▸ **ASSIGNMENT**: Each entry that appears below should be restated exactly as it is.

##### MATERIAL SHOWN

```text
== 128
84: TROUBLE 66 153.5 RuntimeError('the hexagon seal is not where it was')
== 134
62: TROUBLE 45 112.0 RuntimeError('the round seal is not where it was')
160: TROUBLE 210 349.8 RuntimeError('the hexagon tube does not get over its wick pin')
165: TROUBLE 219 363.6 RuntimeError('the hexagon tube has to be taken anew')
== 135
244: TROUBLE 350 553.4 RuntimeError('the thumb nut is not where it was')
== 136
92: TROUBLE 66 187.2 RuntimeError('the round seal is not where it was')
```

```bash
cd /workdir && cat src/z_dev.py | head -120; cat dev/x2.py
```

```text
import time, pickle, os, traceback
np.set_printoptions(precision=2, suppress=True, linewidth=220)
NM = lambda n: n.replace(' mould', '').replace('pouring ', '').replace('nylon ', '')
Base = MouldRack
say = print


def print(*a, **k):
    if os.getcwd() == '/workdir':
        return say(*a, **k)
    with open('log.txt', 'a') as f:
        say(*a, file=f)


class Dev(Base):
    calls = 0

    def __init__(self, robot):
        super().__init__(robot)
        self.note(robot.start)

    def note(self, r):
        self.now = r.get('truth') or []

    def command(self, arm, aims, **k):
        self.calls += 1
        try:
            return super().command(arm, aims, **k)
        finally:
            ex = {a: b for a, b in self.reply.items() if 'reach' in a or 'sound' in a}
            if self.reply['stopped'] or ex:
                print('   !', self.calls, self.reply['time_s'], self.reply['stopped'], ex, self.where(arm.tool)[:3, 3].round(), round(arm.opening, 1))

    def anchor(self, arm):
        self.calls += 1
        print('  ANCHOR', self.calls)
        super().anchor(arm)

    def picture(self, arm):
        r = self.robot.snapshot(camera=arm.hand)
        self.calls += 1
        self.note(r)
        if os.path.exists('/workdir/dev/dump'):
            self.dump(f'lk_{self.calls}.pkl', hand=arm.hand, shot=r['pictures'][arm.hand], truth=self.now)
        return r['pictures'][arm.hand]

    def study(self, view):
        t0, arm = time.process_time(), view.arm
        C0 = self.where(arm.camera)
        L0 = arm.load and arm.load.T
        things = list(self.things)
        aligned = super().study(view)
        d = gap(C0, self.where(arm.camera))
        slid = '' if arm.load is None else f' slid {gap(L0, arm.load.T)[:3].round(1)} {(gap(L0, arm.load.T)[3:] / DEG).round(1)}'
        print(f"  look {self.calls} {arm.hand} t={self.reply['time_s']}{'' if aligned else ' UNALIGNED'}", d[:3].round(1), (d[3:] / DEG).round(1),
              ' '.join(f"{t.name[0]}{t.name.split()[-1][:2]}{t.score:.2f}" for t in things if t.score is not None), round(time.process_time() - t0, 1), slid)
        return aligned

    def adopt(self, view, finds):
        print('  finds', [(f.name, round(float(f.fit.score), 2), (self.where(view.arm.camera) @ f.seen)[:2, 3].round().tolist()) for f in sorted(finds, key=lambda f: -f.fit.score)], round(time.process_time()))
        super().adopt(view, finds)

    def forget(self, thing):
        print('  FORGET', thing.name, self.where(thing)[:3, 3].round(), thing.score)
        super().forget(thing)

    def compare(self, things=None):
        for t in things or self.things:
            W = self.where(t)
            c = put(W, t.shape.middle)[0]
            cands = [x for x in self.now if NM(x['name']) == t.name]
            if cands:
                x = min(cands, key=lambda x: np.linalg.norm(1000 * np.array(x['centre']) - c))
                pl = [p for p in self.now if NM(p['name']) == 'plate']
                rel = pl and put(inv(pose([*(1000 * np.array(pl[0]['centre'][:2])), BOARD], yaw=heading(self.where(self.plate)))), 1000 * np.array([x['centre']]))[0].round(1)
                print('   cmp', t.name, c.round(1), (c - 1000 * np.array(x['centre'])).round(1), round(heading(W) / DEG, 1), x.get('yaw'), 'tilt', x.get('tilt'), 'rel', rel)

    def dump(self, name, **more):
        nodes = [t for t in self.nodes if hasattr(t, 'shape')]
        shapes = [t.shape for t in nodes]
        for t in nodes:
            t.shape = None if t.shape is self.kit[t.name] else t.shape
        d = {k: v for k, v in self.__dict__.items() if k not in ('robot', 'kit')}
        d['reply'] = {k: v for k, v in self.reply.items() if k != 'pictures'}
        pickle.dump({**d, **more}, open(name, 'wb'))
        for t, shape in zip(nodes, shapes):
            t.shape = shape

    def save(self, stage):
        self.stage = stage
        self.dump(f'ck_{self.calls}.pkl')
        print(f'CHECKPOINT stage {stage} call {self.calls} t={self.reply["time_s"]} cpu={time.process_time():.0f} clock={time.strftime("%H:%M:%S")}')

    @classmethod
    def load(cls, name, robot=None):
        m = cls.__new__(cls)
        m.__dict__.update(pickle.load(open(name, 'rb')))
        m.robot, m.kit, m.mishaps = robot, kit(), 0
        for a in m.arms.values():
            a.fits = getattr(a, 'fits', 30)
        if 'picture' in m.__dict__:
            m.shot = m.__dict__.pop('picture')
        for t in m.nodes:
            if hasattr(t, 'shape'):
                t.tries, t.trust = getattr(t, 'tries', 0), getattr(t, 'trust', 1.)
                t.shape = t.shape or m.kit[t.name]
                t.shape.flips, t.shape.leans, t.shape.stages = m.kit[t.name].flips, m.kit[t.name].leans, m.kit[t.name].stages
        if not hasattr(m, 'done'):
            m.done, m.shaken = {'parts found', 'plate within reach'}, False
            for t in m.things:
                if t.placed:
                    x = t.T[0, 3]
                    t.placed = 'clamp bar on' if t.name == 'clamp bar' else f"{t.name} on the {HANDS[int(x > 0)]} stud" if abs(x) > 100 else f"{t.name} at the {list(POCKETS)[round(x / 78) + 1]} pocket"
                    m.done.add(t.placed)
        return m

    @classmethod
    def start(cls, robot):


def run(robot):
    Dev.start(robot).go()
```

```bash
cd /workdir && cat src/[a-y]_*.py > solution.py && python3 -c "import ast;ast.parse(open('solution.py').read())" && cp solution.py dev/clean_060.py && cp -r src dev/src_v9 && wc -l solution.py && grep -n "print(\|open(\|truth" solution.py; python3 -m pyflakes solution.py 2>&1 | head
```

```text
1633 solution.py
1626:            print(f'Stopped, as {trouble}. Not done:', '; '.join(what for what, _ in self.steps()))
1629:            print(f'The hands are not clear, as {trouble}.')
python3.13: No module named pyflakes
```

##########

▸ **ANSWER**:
```text
== 128
84: TROUBLE 66 153.5 RuntimeError('the hexagon seal is not where it was')
== 134
62: TROUBLE 45 112.0 RuntimeError('the round seal is not where it was')
160: TROUBLE 210 349.8 RuntimeError('the hexagon tube does not get over its wick pin')
165: TROUBLE 219 363.6 RuntimeError('the hexagon tube has to be taken anew')
== 135
244: TROUBLE 350 553.4 RuntimeError('the thumb nut is not where it was')
== 136
92: TROUBLE 66 187.2 RuntimeError('the round seal is not where it was')
```

```bash
cd /workdir && cat src/z_dev.py | head -120; cat dev/x2.py
```

```text
import time, pickle, os, traceback
np.set_printoptions(precision=2, suppress=True, linewidth=220)
NM = lambda n: n.replace(' mould', '').replace('pouring ', '').replace('nylon ', '')
Base = MouldRack
say = print


def print(*a, **k):
    if os.getcwd() == '/workdir':
        return say(*a, **k)
    with open('log.txt', 'a') as f:
        say(*a, file=f)


class Dev(Base):
    calls = 0

    def __init__(self, robot):
        super().__init__(robot)
        self.note(robot.start)

    def note(self, r):
        self.now = r.get('truth') or []

    def command(self, arm, aims, **k):
        self.calls += 1
        try:
            return super().command(arm, aims, **k)
        finally:
            ex = {a: b for a, b in self.reply.items() if 'reach' in a or 'sound' in a}
            if self.reply['stopped'] or ex:
                print('   !', self.calls, self.reply['time_s'], self.reply['stopped'], ex, self.where(arm.tool)[:3, 3].round(), round(arm.opening, 1))

    def anchor(self, arm):
        self.calls += 1
        print('  ANCHOR', self.calls)
        super().anchor(arm)

    def picture(self, arm):
        r = self.robot.snapshot(camera=arm.hand)
        self.calls += 1
        self.note(r)
        if os.path.exists('/workdir/dev/dump'):
            self.dump(f'lk_{self.calls}.pkl', hand=arm.hand, shot=r['pictures'][arm.hand], truth=self.now)
        return r['pictures'][arm.hand]

    def study(self, view):
        t0, arm = time.process_time(), view.arm
        C0 = self.where(arm.camera)
        L0 = arm.load and arm.load.T
        things = list(self.things)
        aligned = super().study(view)
        d = gap(C0, self.where(arm.camera))
        slid = '' if arm.load is None else f' slid {gap(L0, arm.load.T)[:3].round(1)} {(gap(L0, arm.load.T)[3:] / DEG).round(1)}'
        print(f"  look {self.calls} {arm.hand} t={self.reply['time_s']}{'' if aligned else ' UNALIGNED'}", d[:3].round(1), (d[3:] / DEG).round(1),
              ' '.join(f"{t.name[0]}{t.name.split()[-1][:2]}{t.score:.2f}" for t in things if t.score is not None), round(time.process_time() - t0, 1), slid)
        return aligned

    def adopt(self, view, finds):
        print('  finds', [(f.name, round(float(f.fit.score), 2), (self.where(view.arm.camera) @ f.seen)[:2, 3].round().tolist()) for f in sorted(finds, key=lambda f: -f.fit.score)], round(time.process_time()))
        super().adopt(view, finds)

    def forget(self, thing):
        print('  FORGET', thing.name, self.where(thing)[:3, 3].round(), thing.score)
        super().forget(thing)

    def compare(self, things=None):
        for t in things or self.things:
            W = self.where(t)
            c = put(W, t.shape.middle)[0]
            cands = [x for x in self.now if NM(x['name']) == t.name]
            if cands:
                x = min(cands, key=lambda x: np.linalg.norm(1000 * np.array(x['centre']) - c))
                pl = [p for p in self.now if NM(p['name']) == 'plate']
                rel = pl and put(inv(pose([*(1000 * np.array(pl[0]['centre'][:2])), BOARD], yaw=heading(self.where(self.plate)))), 1000 * np.array([x['centre']]))[0].round(1)
                print('   cmp', t.name, c.round(1), (c - 1000 * np.array(x['centre'])).round(1), round(heading(W) / DEG, 1), x.get('yaw'), 'tilt', x.get('tilt'), 'rel', rel)

    def dump(self, name, **more):
        nodes = [t for t in self.nodes if hasattr(t, 'shape')]
        shapes = [t.shape for t in nodes]
        for t in nodes:
            t.shape = None if t.shape is self.kit[t.name] else t.shape
        d = {k: v for k, v in self.__dict__.items() if k not in ('robot', 'kit')}
        d['reply'] = {k: v for k, v in self.reply.items() if k != 'pictures'}
        pickle.dump({**d, **more}, open(name, 'wb'))
        for t, shape in zip(nodes, shapes):
            t.shape = shape

    def save(self, stage):
        self.stage = stage
        self.dump(f'ck_{self.calls}.pkl')
        print(f'CHECKPOINT stage {stage} call {self.calls} t={self.reply["time_s"]} cpu={time.process_time():.0f} clock={time.strftime("%H:%M:%S")}')

    @classmethod
    def load(cls, name, robot=None):
        m = cls.__new__(cls)
        m.__dict__.update(pickle.load(open(name, 'rb')))
        m.robot, m.kit, m.mishaps = robot, kit(), 0
        for a in m.arms.values():
            a.fits = getattr(a, 'fits', 30)
        if 'picture' in m.__dict__:
            m.shot = m.__dict__.pop('picture')
        for t in m.nodes:
            if hasattr(t, 'shape'):
                t.tries, t.trust = getattr(t, 'tries', 0), getattr(t, 'trust', 1.)
                t.shape = t.shape or m.kit[t.name]
                t.shape.flips, t.shape.leans, t.shape.stages = m.kit[t.name].flips, m.kit[t.name].leans, m.kit[t.name].stages
        if not hasattr(m, 'done'):
            m.done, m.shaken = {'parts found', 'plate within reach'}, False
            for t in m.things:
                if t.placed:
                    x = t.T[0, 3]
                    t.placed = 'clamp bar on' if t.name == 'clamp bar' else f"{t.name} on the {HANDS[int(x > 0)]} stud" if abs(x) > 100 else f"{t.name} at the {list(POCKETS)[round(x / 78) + 1]} pocket"
                    m.done.add(t.placed)
        return m

    @classmethod
    def start(cls, robot):


def run(robot):
    Dev.start(robot).go()
```

```bash
cd /workdir && cat src/[a-y]_*.py > solution.py && python3 -c "import ast;ast.parse(open('solution.py').read())" && cp solution.py dev/clean_060.py && cp -r src dev/src_v9 && wc -l solution.py && grep -n "print(\|open(\|truth" solution.py; python3 -m pyflakes solution.py 2>&1 | head
```

```text
1633 solution.py
1626:            print(f'Stopped, as {trouble}. Not done:', '; '.join(what for what, _ in self.steps()))
1629:            print(f'The hands are not clear, as {trouble}.')
python3.13: No module named pyflakes
```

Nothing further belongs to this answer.